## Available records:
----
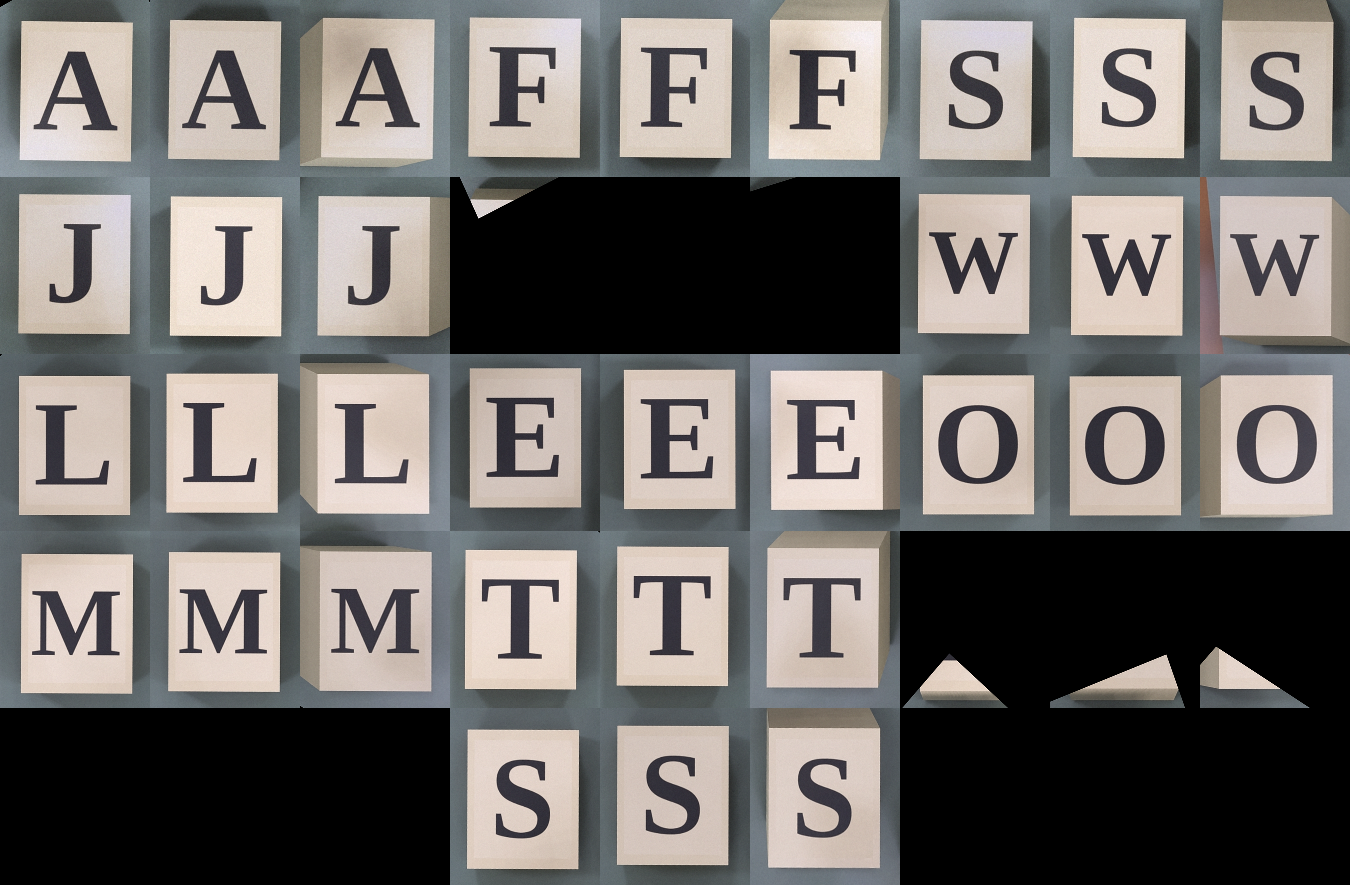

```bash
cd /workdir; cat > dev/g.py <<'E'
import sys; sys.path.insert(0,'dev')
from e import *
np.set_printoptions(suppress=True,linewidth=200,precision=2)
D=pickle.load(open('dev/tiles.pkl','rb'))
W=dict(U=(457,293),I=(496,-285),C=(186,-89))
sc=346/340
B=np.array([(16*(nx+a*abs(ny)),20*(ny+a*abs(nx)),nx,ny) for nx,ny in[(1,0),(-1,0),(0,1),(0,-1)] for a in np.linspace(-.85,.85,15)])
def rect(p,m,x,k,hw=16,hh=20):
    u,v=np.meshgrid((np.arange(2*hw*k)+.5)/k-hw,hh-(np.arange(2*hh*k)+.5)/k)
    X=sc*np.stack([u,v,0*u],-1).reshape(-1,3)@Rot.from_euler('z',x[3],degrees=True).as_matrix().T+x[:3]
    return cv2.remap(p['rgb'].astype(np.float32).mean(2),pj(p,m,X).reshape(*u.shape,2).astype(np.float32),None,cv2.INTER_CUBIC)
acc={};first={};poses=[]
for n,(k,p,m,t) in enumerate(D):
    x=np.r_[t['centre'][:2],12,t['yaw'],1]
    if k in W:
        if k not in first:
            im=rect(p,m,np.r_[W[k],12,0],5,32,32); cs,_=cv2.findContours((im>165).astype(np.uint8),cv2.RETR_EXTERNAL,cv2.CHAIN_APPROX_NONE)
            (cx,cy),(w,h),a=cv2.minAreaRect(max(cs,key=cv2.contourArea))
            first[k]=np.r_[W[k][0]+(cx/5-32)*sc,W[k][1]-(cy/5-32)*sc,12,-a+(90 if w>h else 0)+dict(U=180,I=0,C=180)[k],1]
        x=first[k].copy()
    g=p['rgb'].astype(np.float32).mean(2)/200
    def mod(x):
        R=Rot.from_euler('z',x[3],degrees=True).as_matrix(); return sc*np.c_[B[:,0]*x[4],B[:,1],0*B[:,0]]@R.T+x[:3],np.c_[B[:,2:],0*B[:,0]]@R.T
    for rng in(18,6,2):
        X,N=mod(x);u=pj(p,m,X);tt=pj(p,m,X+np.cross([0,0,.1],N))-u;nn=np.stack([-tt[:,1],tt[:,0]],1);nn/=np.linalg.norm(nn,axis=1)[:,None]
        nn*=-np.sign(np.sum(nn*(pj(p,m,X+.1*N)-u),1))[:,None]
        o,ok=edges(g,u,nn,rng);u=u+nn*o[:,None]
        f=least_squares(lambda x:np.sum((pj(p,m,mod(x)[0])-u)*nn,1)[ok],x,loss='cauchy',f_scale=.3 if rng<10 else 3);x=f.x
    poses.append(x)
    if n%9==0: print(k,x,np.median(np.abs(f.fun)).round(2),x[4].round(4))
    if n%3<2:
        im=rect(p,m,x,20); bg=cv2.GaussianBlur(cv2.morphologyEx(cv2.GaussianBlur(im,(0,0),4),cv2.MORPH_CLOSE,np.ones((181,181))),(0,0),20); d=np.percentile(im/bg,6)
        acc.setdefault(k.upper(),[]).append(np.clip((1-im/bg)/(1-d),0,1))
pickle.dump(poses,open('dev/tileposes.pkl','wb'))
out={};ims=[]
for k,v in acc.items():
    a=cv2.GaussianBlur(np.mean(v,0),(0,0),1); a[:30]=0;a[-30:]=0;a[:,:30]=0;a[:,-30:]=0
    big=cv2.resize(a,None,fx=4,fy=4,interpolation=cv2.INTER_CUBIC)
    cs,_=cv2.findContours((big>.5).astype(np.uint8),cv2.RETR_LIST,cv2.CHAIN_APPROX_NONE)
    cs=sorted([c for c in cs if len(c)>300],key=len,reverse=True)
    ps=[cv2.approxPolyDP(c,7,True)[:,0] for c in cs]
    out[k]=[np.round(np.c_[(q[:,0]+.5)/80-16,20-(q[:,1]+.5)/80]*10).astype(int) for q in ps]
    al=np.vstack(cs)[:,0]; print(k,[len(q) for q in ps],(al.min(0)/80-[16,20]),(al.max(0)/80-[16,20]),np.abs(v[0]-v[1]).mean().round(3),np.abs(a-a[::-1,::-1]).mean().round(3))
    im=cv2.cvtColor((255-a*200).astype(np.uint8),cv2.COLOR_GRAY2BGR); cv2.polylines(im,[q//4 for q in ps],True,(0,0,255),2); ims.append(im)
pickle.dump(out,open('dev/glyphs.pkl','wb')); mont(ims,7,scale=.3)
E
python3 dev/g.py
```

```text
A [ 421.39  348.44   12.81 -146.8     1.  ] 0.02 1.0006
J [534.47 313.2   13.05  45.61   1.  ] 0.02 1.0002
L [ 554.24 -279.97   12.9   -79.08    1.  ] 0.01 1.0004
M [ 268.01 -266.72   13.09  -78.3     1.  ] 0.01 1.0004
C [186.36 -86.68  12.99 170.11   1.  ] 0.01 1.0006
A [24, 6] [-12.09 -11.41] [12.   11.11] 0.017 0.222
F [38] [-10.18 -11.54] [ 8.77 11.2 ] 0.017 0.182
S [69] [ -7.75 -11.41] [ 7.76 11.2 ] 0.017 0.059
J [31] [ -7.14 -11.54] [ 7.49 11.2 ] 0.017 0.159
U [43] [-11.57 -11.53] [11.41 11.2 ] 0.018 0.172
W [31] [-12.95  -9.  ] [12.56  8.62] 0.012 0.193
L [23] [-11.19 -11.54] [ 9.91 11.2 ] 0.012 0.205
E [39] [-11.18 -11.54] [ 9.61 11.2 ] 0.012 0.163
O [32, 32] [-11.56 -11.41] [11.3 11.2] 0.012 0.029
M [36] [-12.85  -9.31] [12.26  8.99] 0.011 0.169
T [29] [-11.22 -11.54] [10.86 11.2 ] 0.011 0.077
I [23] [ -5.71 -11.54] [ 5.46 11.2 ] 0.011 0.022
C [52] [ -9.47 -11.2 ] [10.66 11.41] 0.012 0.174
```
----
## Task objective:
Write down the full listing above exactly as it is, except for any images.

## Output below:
```bash
cd /workdir; cat > dev/g.py <<'E'
import sys; sys.path.insert(0,'dev')
from e import *
np.set_printoptions(suppress=True,linewidth=200,precision=2)
D=pickle.load(open('dev/tiles.pkl','rb'))
W=dict(U=(457,293),I=(496,-285),C=(186,-89))
sc=346/340
B=np.array([(16*(nx+a*abs(ny)),20*(ny+a*abs(nx)),nx,ny) for nx,ny in[(1,0),(-1,0),(0,1),(0,-1)] for a in np.linspace(-.85,.85,15)])
def rect(p,m,x,k,hw=16,hh=20):
    u,v=np.meshgrid((np.arange(2*hw*k)+.5)/k-hw,hh-(np.arange(2*hh*k)+.5)/k)
    X=sc*np.stack([u,v,0*u],-1).reshape(-1,3)@Rot.from_euler('z',x[3],degrees=True).as_matrix().T+x[:3]
    return cv2.remap(p['rgb'].astype(np.float32).mean(2),pj(p,m,X).reshape(*u.shape,2).astype(np.float32),None,cv2.INTER_CUBIC)
acc={};first={};poses=[]
for n,(k,p,m,t) in enumerate(D):
    x=np.r_[t['centre'][:2],12,t['yaw'],1]
    if k in W:
        if k not in first:
            im=rect(p,m,np.r_[W[k],12,0],5,32,32); cs,_=cv2.findContours((im>165).astype(np.uint8),cv2.RETR_EXTERNAL,cv2.CHAIN_APPROX_NONE)
            (cx,cy),(w,h),a=cv2.minAreaRect(max(cs,key=cv2.contourArea))
            first[k]=np.r_[W[k][0]+(cx/5-32)*sc,W[k][1]-(cy/5-32)*sc,12,-a+(90 if w>h else 0)+dict(U=180,I=0,C=180)[k],1]
        x=first[k].copy()
    g=p['rgb'].astype(np.float32).mean(2)/200
    def mod(x):
        R=Rot.from_euler('z',x[3],degrees=True).as_matrix(); return sc*np.c_[B[:,0]*x[4],B[:,1],0*B[:,0]]@R.T+x[:3],np.c_[B[:,2:],0*B[:,0]]@R.T
    for rng in(18,6,2):
        X,N=mod(x);u=pj(p,m,X);tt=pj(p,m,X+np.cross([0,0,.1],N))-u;nn=np.stack([-tt[:,1],tt[:,0]],1);nn/=np.linalg.norm(nn,axis=1)[:,None]
        nn*=-np.sign(np.sum(nn*(pj(p,m,X+.1*N)-u),1))[:,None]
        o,ok=edges(g,u,nn,rng);u=u+nn*o[:,None]
        f=least_squares(lambda x:np.sum((pj(p,m,mod(x)[0])-u)*nn,1)[ok],x,loss='cauchy',f_scale=.3 if rng<10 else 3);x=f.x
    poses.append(x)
    if n%9==0: print(k,x,np.median(np.abs(f.fun)).round(2),x[4].round(4))
    if n%3<2:
        im=rect(p,m,x,20); bg=cv2.GaussianBlur(cv2.morphologyEx(cv2.GaussianBlur(im,(0,0),4),cv2.MORPH_CLOSE,np.ones((181,181))),(0,0),20); d=np.percentile(im/bg,6)
        acc.setdefault(k.upper(),[]).append(np.clip((1-im/bg)/(1-d),0,1))
pickle.dump(poses,open('dev/tileposes.pkl','wb'))
out={};ims=[]
for k,v in acc.items():
    a=cv2.GaussianBlur(np.mean(v,0),(0,0),1); a[:30]=0;a[-30:]=0;a[:,:30]=0;a[:,-30:]=0
    big=cv2.resize(a,None,fx=4,fy=4,interpolation=cv2.INTER_CUBIC)
    cs,_=cv2.findContours((big>.5).astype(np.uint8),cv2.RETR_LIST,cv2.CHAIN_APPROX_NONE)
    cs=sorted([c for c in cs if len(c)>300],key=len,reverse=True)
    ps=[cv2.approxPolyDP(c,7,True)[:,0] for c in cs]
    out[k]=[np.round(np.c_[(q[:,0]+.5)/80-16,20-(q[:,1]+.5)/80]*10).astype(int) for q in ps]
    al=np.vstack(cs)[:,0]; print(k,[len(q) for q in ps],(al.min(0)/80-[16,20]),(al.max(0)/80-[16,20]),np.abs(v[0]-v[1]).mean().round(3),np.abs(a-a[::-1,::-1]).mean().round(3))
    im=cv2.cvtColor((255-a*200).astype(np.uint8),cv2.COLOR_GRAY2BGR); cv2.polylines(im,[q//4 for q in ps],True,(0,0,255),2); ims.append(im)
pickle.dump(out,open('dev/glyphs.pkl','wb')); mont(ims,7,scale=.3)
E
python3 dev/g.py
```

```text
A [ 421.39  348.44   12.81 -146.8     1.  ] 0.02 1.0006
J [534.47 313.2   13.05  45.61   1.  ] 0.02 1.0002
L [ 554.24 -279.97   12.9   -79.08    1.  ] 0.01 1.0004
M [ 268.01 -266.72   13.09  -78.3     1.  ] 0.01 1.0004
C [186.36 -86.68  12.99 170.11   1.  ] 0.01 1.0006
A [24, 6] [-12.09 -11.41] [12.   11.11] 0.017 0.222
F [38] [-10.18 -11.54] [ 8.77 11.2 ] 0.017 0.182
S [69] [ -7.75 -11.41] [ 7.76 11.2 ] 0.017 0.059
J [31] [ -7.14 -11.54] [ 7.49 11.2 ] 0.017 0.159
U [43] [-11.57 -11.53] [11.41 11.2 ] 0.018 0.172
W [31] [-12.95  -9.  ] [12.56  8.62] 0.012 0.193
L [23] [-11.19 -11.54] [ 9.91 11.2 ] 0.012 0.205
E [39] [-11.18 -11.54] [ 9.61 11.2 ] 0.012 0.163
O [32, 32] [-11.56 -11.41] [11.3 11.2] 0.012 0.029
M [36] [-12.85  -9.31] [12.26  8.99] 0.011 0.169
T [29] [-11.22 -11.54] [10.86 11.2 ] 0.011 0.077
I [23] [ -5.71 -11.54] [ 5.46 11.2 ] 0.011 0.022
C [52] [ -9.47 -11.2 ] [10.66 11.41] 0.012 0.174
```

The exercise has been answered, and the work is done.